ECLI:NL:RVS:2025:3864
Raad van State
- Eerste aanleg - enkelvoudig
- Rechtspraak.nl
Bestuursdwang en niet-ontvankelijkheid van beroep tegen besluit college van burgemeester en wethouders van Den Haag
Op 13 augustus 2025 heeft de Afdeling bestuursrechtspraak van de Raad van State uitspraak gedaan in een zaak tussen [appellante], wonend in Den Haag, en het college van burgemeester en wethouders van Den Haag. De zaak betreft een besluit van het college van 3 oktober 2024, waarin werd besloten om op 23 september 2024 spoedeisende bestuursdwang toe te passen wegens het in strijd met de Afvalstoffenverordening 2010 aanbieden van huishoudelijke afvalstoffen. Het college stelde daarbij dat een gedeelte van de kosten, € 199,57, voor rekening van [appellante] zou komen. Na bezwaar van [appellante] verklaarde het college op 27 november 2024 het bezwaar ongegrond. Hierop heeft [appellante] beroep ingesteld.

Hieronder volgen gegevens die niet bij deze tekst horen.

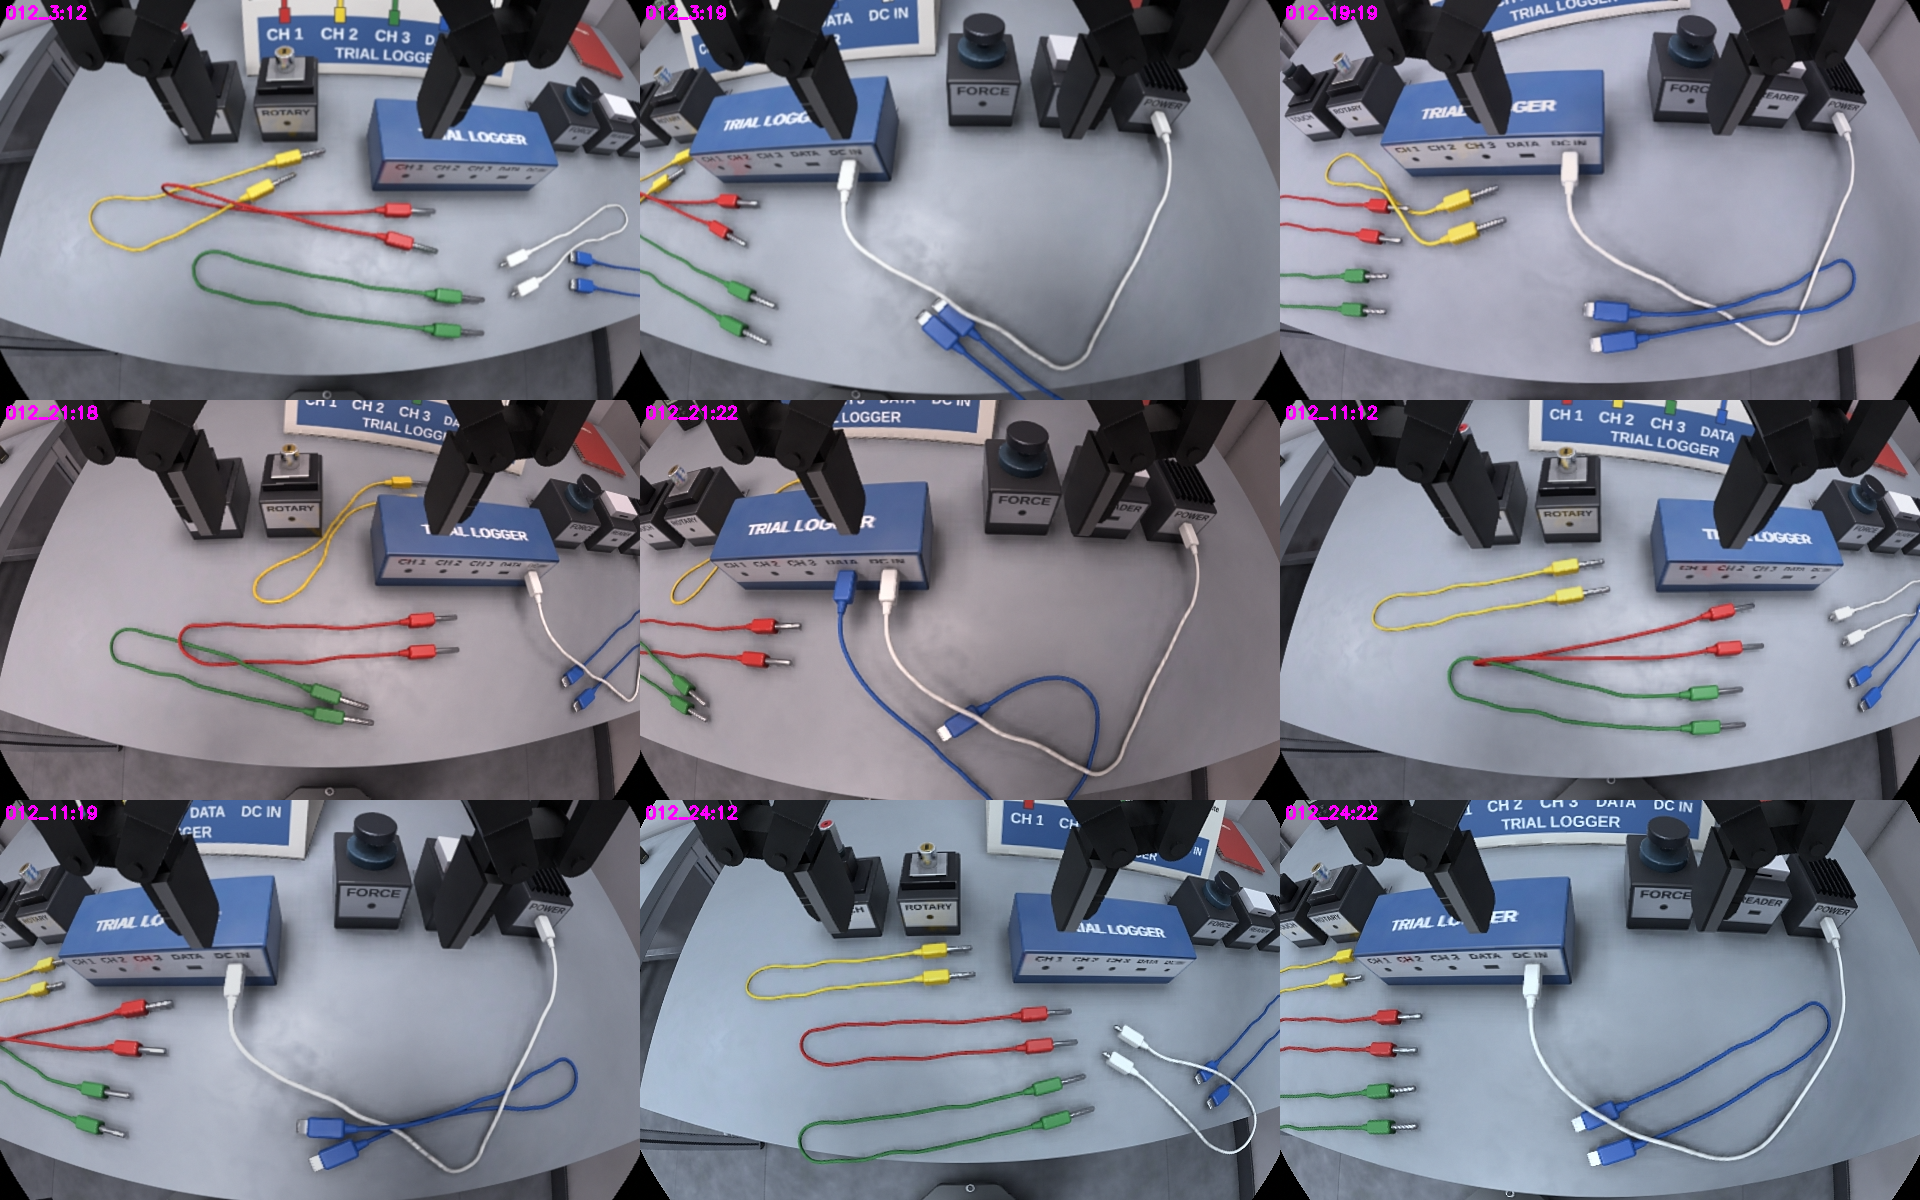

Echter, op 28 mei 2025 trok het college het besluit van 3 oktober 2024 in, omdat de overtreding niet aan [appellante] te wijten was. Tijdens de zitting op 25 juli 2025 bevestigde het college dat het besluit van 27 november 2024 ook was ingetrokken. De Afdeling oordeelde dat [appellante] geen belang meer had bij een inhoudelijke beoordeling van het beroep, aangezien het college haar niet langer als overtreder aanmerkte en het bedrag van € 199,57 terugbetaald zou worden. De Afdeling verklaarde het beroep niet-ontvankelijk en oordeelde dat het college de proceskosten van [appellante] moest vergoeden, tot een bedrag van € 907,00, en het griffierecht van € 51,00 moest terugbetalen.